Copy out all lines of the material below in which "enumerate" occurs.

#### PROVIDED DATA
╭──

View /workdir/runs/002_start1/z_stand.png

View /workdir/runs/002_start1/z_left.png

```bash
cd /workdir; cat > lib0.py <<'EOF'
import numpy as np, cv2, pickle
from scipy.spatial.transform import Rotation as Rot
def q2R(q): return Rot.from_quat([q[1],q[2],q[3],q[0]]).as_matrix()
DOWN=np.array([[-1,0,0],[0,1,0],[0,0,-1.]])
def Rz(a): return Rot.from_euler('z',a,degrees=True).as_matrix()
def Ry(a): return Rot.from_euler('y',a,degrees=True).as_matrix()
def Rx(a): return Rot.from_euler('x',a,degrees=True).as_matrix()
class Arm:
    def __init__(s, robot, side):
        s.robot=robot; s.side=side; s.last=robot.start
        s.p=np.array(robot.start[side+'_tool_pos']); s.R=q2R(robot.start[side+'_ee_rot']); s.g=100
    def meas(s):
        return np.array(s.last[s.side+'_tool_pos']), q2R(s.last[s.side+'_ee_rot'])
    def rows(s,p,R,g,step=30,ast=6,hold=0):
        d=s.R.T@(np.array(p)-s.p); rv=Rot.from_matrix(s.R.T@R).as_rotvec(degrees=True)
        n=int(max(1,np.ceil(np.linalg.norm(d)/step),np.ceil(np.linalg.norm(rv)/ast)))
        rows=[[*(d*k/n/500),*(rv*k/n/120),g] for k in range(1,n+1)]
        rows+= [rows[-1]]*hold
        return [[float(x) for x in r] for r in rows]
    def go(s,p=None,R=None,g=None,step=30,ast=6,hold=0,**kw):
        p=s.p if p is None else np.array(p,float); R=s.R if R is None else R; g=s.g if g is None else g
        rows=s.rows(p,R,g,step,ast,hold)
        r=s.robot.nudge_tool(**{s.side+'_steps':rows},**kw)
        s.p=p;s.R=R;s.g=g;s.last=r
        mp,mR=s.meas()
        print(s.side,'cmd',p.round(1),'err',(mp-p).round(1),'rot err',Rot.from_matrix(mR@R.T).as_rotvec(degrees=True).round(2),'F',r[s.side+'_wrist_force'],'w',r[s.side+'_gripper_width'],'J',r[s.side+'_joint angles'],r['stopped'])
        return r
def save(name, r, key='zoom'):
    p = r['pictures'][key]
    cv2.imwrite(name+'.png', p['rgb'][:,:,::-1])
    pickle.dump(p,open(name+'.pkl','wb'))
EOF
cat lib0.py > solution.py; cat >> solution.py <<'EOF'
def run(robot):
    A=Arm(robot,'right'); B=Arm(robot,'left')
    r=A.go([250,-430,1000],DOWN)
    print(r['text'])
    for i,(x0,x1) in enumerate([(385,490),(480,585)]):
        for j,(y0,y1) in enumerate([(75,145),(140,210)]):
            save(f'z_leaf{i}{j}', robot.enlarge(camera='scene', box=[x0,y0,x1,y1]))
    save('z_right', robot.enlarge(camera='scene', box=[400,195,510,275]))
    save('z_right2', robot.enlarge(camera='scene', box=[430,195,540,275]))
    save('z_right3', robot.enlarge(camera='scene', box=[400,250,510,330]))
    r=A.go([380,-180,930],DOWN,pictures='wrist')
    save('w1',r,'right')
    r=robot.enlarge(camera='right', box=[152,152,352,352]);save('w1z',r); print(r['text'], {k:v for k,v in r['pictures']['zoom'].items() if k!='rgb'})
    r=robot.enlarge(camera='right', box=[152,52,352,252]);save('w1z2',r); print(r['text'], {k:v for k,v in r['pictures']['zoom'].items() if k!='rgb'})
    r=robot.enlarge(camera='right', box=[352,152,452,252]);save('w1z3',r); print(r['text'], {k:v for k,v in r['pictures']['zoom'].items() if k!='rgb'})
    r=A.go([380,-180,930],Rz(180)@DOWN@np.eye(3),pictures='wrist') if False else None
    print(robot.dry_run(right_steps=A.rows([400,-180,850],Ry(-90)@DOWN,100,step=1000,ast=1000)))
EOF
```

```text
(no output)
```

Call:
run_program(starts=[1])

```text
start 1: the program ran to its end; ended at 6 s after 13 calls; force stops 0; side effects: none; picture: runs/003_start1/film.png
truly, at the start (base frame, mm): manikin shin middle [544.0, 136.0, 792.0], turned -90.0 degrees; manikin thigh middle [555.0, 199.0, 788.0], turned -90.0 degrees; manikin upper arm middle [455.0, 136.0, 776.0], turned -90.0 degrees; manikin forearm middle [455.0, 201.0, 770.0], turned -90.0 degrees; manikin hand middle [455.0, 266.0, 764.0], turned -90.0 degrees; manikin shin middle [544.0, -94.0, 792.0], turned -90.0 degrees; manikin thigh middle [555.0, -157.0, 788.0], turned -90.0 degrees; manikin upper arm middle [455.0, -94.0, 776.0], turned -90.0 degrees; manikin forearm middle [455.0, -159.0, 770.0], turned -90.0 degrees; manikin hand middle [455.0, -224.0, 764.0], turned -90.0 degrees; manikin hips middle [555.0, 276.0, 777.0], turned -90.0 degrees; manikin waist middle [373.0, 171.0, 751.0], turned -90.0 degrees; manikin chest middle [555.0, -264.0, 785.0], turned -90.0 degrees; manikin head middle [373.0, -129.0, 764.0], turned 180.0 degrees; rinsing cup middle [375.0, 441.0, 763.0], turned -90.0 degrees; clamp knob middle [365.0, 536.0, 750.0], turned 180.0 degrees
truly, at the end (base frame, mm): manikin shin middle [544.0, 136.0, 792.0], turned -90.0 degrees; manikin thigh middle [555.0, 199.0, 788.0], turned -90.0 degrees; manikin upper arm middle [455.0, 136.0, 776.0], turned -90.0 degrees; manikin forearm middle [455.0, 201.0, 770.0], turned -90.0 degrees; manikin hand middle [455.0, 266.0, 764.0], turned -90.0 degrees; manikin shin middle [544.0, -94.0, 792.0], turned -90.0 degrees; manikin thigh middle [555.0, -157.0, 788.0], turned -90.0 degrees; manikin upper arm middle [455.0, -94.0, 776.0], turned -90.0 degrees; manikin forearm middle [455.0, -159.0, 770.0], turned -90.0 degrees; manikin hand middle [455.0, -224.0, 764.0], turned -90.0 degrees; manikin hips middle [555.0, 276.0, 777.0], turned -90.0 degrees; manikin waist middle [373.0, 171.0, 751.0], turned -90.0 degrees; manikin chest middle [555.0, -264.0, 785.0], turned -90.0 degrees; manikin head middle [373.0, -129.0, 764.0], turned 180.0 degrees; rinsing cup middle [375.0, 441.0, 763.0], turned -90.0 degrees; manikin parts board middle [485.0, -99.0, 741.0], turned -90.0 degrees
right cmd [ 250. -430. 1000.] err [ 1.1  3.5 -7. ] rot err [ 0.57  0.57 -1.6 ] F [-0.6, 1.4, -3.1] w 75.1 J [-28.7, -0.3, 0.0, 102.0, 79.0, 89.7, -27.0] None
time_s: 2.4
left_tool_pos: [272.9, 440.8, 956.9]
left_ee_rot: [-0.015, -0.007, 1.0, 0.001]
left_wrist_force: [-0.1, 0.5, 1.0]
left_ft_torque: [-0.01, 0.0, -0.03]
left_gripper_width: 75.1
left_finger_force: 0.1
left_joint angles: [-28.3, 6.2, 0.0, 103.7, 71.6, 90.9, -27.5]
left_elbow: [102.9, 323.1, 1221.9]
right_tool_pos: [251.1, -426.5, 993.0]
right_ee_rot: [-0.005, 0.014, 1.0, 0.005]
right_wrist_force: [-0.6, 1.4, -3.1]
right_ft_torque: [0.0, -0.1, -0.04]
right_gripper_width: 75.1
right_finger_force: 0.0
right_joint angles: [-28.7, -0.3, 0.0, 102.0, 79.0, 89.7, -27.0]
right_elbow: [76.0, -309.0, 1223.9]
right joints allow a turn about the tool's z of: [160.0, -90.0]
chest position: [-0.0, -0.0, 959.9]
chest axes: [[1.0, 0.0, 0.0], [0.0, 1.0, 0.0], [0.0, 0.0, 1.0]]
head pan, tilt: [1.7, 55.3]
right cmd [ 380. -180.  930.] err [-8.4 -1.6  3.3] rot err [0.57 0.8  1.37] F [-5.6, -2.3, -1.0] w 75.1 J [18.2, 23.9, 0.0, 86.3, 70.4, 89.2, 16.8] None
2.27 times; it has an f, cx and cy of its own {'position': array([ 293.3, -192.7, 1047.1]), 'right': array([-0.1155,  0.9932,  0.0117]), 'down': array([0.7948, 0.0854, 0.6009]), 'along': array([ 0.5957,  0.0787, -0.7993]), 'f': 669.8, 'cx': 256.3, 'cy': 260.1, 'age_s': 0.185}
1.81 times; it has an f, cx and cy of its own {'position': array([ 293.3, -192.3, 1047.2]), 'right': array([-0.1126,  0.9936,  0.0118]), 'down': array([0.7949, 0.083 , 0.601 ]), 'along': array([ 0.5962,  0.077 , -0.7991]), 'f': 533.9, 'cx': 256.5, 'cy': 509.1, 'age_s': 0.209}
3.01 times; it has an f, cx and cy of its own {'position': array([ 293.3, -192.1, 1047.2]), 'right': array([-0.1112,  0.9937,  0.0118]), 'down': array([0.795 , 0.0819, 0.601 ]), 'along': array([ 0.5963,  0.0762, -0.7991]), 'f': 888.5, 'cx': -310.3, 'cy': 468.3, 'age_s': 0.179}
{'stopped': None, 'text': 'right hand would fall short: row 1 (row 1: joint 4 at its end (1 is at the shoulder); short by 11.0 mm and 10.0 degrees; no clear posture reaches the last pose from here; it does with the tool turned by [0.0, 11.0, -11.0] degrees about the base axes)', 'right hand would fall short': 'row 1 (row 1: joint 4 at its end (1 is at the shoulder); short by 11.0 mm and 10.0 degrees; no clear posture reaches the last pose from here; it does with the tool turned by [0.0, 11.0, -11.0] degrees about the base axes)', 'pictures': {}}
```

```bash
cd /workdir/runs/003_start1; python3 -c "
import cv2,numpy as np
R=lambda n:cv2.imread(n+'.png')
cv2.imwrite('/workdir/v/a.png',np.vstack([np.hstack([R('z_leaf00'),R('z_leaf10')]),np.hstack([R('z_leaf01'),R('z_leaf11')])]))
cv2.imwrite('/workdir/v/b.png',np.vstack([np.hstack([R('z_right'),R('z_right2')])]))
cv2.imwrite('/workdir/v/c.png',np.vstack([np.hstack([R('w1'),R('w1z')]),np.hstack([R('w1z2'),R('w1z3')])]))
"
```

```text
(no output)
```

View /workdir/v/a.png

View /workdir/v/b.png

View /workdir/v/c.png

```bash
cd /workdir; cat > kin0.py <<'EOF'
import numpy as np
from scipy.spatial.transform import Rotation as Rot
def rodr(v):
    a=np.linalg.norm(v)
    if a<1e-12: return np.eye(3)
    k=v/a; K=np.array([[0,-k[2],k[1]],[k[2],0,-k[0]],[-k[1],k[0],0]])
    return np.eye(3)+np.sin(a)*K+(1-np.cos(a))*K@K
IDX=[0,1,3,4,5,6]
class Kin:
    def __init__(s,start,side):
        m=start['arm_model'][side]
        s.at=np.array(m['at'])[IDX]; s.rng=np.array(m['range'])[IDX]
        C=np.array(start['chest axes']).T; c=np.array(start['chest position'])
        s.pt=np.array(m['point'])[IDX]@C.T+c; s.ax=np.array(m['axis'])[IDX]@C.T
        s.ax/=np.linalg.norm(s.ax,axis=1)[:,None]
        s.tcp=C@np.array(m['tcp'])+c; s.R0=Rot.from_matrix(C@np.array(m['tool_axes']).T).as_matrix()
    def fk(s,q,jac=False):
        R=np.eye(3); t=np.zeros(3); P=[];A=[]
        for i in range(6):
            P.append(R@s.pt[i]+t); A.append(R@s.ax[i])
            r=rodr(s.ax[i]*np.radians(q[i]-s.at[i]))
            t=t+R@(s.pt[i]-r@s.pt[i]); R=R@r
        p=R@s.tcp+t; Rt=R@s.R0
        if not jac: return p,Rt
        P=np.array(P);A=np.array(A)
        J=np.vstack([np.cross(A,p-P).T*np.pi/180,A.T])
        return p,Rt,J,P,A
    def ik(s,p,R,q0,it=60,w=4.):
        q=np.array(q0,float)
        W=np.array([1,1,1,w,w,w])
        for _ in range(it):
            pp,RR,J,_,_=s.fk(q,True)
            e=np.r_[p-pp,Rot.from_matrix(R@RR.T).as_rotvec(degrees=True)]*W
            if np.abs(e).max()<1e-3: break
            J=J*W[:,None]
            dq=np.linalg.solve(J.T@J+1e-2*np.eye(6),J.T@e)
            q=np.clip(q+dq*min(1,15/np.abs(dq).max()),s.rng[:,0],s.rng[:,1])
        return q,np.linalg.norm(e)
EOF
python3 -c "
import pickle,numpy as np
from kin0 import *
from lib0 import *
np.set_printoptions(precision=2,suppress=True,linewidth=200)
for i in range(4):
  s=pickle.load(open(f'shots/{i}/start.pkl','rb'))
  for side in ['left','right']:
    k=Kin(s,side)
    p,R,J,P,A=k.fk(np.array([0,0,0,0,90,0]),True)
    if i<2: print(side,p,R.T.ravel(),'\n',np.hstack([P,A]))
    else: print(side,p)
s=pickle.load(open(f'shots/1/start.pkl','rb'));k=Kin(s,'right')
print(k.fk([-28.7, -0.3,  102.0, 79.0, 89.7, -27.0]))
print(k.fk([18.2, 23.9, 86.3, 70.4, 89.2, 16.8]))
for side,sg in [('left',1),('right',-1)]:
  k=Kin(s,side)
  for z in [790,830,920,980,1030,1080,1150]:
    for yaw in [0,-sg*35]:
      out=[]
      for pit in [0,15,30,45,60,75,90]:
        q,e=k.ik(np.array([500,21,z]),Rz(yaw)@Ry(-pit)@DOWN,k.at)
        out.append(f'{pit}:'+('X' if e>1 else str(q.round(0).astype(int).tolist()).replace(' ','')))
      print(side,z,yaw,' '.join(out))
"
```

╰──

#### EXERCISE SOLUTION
    for i,(x0,x1) in enumerate([(385,490),(480,585)]):
        for j,(y0,y1) in enumerate([(75,145),(140,210)]):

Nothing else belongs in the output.